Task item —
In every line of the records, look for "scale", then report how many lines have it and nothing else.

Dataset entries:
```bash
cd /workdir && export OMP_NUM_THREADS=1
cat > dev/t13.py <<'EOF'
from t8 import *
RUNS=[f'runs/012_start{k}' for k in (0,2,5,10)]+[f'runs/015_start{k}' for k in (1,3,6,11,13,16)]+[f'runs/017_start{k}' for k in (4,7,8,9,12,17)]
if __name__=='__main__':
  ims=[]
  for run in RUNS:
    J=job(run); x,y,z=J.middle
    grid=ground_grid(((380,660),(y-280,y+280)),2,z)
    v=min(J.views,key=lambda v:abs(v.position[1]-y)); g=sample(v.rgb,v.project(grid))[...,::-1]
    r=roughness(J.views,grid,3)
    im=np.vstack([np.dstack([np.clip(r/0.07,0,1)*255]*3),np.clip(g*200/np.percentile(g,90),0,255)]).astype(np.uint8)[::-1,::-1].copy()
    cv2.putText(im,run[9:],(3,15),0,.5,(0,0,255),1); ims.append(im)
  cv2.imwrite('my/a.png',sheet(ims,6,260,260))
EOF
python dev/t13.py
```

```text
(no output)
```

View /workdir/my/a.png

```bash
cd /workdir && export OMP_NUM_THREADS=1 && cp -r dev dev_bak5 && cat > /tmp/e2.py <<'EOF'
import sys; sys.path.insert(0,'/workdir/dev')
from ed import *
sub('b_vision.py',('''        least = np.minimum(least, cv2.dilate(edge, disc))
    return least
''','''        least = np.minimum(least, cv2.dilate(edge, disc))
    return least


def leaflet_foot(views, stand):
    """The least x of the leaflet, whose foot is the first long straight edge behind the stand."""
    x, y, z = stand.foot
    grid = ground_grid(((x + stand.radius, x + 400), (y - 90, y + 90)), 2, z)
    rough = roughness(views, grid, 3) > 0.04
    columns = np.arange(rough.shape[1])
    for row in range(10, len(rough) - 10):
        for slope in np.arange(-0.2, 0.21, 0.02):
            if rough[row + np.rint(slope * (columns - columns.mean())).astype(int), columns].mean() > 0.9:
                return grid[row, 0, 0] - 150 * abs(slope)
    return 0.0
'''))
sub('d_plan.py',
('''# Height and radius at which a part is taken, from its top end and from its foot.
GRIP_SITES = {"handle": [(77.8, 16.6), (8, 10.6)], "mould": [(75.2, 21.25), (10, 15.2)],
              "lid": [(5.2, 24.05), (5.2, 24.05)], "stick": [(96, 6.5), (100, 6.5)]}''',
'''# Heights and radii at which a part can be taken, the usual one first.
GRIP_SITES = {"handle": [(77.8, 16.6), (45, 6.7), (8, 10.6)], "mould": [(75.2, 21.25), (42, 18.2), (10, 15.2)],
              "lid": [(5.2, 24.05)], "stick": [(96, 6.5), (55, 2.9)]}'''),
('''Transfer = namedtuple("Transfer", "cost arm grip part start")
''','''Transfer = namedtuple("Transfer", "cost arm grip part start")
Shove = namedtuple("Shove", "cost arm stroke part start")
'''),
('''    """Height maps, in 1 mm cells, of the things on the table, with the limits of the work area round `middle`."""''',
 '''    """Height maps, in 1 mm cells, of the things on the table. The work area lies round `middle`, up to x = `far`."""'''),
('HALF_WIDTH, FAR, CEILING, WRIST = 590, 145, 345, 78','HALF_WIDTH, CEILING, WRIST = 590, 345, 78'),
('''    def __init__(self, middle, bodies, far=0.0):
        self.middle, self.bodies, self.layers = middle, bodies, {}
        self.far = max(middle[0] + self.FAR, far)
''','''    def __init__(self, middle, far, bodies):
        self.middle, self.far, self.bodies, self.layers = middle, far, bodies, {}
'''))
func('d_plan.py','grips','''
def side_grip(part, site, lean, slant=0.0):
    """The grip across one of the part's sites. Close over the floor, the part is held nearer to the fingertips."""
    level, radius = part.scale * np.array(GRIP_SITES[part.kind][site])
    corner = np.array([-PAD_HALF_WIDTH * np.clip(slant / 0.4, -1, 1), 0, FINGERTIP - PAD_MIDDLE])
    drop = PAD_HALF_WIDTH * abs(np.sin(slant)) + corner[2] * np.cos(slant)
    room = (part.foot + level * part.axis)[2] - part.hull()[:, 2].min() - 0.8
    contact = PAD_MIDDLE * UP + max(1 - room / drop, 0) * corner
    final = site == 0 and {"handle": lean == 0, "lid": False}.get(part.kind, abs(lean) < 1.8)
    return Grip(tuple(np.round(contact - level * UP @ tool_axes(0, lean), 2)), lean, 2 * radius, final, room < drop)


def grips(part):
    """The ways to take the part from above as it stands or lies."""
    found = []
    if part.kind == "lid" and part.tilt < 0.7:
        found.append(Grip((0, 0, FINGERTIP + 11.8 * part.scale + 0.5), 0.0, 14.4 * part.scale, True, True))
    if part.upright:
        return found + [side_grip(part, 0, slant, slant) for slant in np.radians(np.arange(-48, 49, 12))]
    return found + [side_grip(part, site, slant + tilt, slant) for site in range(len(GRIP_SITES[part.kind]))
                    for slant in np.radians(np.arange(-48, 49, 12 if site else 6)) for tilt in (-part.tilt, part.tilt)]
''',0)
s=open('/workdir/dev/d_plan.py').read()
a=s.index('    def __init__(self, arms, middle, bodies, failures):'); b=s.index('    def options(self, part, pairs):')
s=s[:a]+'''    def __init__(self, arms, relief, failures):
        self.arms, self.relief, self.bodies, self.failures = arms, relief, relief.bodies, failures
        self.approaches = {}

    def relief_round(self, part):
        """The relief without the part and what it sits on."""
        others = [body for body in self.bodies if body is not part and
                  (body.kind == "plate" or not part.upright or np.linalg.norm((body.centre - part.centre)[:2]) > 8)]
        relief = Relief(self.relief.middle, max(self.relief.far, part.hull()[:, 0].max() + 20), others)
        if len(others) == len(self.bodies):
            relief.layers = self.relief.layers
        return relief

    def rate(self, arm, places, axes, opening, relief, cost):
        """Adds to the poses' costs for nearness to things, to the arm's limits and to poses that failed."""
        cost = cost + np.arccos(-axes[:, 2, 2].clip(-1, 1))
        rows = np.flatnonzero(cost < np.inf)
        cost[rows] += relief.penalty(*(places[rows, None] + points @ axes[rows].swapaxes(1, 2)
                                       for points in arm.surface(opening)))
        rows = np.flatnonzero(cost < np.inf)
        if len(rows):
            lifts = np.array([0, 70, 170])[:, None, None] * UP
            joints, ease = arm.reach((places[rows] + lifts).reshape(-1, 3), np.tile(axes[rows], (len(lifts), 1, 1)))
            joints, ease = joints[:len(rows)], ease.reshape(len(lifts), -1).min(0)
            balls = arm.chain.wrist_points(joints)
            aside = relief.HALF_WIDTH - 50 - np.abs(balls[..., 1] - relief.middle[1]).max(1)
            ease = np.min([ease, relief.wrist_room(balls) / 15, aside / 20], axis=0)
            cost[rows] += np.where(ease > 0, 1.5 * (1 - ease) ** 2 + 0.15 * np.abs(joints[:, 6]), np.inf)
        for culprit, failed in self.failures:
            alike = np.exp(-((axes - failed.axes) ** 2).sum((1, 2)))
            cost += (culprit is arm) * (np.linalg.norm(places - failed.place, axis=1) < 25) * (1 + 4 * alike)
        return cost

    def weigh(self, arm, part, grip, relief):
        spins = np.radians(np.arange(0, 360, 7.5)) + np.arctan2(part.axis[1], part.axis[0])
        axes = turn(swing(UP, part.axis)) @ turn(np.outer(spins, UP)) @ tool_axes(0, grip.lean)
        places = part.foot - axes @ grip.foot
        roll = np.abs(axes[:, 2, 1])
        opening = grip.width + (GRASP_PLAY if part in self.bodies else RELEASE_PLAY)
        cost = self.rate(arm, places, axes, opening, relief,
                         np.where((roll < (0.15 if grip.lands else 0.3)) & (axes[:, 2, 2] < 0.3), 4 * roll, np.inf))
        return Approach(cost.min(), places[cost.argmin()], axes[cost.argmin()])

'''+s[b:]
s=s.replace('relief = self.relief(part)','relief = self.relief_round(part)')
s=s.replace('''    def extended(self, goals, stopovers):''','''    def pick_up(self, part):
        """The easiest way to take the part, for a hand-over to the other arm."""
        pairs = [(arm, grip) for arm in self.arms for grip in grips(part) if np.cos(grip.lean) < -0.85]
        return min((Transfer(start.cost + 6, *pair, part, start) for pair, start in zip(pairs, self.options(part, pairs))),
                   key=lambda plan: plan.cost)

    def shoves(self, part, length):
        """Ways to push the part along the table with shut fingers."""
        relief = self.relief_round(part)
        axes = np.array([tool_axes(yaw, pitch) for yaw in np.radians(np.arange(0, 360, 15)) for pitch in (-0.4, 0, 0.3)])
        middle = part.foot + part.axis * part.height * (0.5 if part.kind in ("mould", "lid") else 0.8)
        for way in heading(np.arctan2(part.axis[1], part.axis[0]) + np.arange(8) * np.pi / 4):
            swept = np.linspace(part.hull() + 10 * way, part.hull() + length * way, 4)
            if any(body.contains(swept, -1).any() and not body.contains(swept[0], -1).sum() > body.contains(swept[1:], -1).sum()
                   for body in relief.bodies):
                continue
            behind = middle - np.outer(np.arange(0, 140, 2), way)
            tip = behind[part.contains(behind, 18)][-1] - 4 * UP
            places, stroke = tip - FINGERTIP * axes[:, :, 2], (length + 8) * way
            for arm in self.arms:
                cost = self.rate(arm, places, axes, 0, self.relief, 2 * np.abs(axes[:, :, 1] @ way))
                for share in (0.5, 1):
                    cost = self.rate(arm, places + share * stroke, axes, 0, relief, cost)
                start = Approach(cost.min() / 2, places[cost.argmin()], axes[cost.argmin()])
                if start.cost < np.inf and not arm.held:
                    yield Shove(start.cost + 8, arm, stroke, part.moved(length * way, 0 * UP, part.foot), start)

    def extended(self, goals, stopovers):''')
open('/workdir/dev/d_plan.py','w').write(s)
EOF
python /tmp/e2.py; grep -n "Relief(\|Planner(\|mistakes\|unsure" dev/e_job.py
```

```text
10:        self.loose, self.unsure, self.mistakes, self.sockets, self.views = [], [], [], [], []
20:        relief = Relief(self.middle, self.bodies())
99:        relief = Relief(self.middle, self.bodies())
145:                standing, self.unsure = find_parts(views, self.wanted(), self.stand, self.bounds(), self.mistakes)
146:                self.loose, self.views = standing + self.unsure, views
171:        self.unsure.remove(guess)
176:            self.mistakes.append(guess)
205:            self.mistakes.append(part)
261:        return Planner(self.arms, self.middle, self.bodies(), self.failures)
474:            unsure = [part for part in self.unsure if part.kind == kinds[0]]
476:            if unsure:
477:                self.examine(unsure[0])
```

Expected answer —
2